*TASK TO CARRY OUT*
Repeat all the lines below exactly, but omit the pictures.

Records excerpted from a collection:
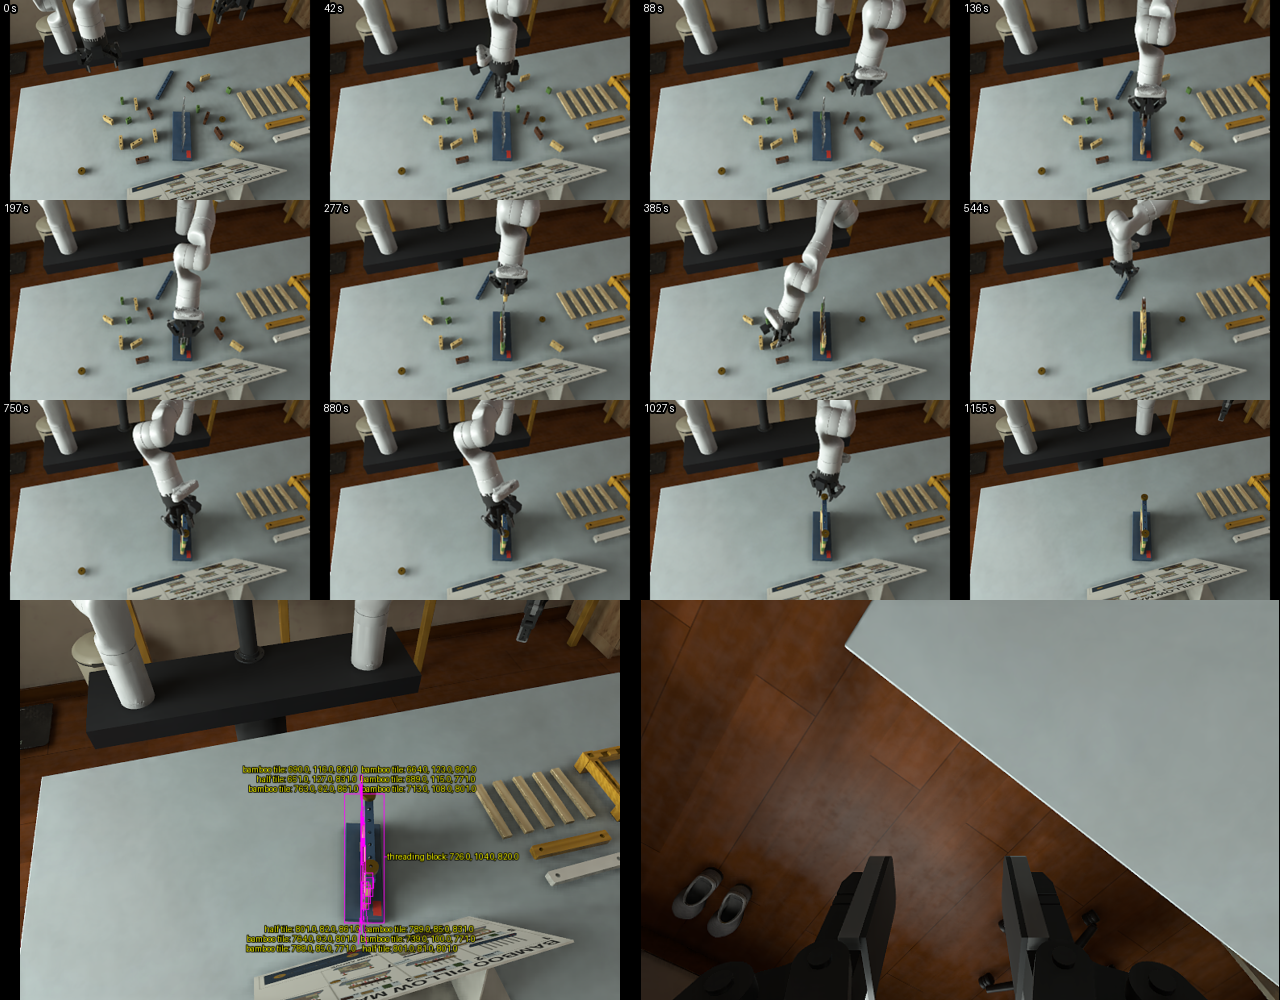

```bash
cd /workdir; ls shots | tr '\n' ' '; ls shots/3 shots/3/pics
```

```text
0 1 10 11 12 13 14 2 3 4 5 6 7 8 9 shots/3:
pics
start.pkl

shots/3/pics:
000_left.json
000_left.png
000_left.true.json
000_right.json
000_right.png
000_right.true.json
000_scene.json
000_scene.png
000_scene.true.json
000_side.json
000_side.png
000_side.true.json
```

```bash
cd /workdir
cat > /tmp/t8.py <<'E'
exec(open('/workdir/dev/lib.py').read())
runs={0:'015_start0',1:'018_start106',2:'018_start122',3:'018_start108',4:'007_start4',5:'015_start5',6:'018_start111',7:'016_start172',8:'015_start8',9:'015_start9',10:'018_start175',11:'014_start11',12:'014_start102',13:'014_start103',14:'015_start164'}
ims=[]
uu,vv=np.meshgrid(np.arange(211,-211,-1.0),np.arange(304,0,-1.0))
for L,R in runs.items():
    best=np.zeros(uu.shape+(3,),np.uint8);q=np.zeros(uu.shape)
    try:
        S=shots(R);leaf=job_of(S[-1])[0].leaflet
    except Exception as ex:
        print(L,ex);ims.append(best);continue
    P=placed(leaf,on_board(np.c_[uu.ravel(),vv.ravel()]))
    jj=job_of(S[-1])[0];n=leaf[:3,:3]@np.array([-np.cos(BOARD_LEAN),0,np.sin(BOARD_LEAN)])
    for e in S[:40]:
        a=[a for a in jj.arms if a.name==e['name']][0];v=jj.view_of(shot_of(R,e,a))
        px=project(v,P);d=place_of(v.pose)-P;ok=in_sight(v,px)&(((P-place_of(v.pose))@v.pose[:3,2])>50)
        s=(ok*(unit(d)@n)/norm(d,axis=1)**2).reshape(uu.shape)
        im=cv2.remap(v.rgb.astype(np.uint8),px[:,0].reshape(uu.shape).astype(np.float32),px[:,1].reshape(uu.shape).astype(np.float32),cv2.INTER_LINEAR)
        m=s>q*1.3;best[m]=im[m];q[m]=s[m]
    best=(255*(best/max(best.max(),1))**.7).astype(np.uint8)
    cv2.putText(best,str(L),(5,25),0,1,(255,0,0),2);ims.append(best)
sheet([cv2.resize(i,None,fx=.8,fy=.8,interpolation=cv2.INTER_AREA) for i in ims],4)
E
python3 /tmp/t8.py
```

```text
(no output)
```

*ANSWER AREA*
```bash
cd /workdir; ls shots | tr '\n' ' '; ls shots/3 shots/3/pics
```

```text
0 1 10 11 12 13 14 2 3 4 5 6 7 8 9 shots/3:
pics
start.pkl

shots/3/pics:
000_left.json
000_left.png
000_left.true.json
000_right.json
000_right.png
000_right.true.json
000_scene.json
000_scene.png
000_scene.true.json
000_side.json
000_side.png
000_side.true.json
```

```bash
cd /workdir
cat > /tmp/t8.py <<'E'
exec(open('/workdir/dev/lib.py').read())
runs={0:'015_start0',1:'018_start106',2:'018_start122',3:'018_start108',4:'007_start4',5:'015_start5',6:'018_start111',7:'016_start172',8:'015_start8',9:'015_start9',10:'018_start175',11:'014_start11',12:'014_start102',13:'014_start103',14:'015_start164'}
ims=[]
uu,vv=np.meshgrid(np.arange(211,-211,-1.0),np.arange(304,0,-1.0))
for L,R in runs.items():
    best=np.zeros(uu.shape+(3,),np.uint8);q=np.zeros(uu.shape)
    try:
        S=shots(R);leaf=job_of(S[-1])[0].leaflet
    except Exception as ex:
        print(L,ex);ims.append(best);continue
    P=placed(leaf,on_board(np.c_[uu.ravel(),vv.ravel()]))
    jj=job_of(S[-1])[0];n=leaf[:3,:3]@np.array([-np.cos(BOARD_LEAN),0,np.sin(BOARD_LEAN)])
    for e in S[:40]:
        a=[a for a in jj.arms if a.name==e['name']][0];v=jj.view_of(shot_of(R,e,a))
        px=project(v,P);d=place_of(v.pose)-P;ok=in_sight(v,px)&(((P-place_of(v.pose))@v.pose[:3,2])>50)
        s=(ok*(unit(d)@n)/norm(d,axis=1)**2).reshape(uu.shape)
        im=cv2.remap(v.rgb.astype(np.uint8),px[:,0].reshape(uu.shape).astype(np.float32),px[:,1].reshape(uu.shape).astype(np.float32),cv2.INTER_LINEAR)
        m=s>q*1.3;best[m]=im[m];q[m]=s[m]
    best=(255*(best/max(best.max(),1))**.7).astype(np.uint8)
    cv2.putText(best,str(L),(5,25),0,1,(255,0,0),2);ims.append(best)
sheet([cv2.resize(i,None,fx=.8,fy=.8,interpolation=cv2.INTER_AREA) for i in ims],4)
E
python3 /tmp/t8.py
```

```text
(no output)
```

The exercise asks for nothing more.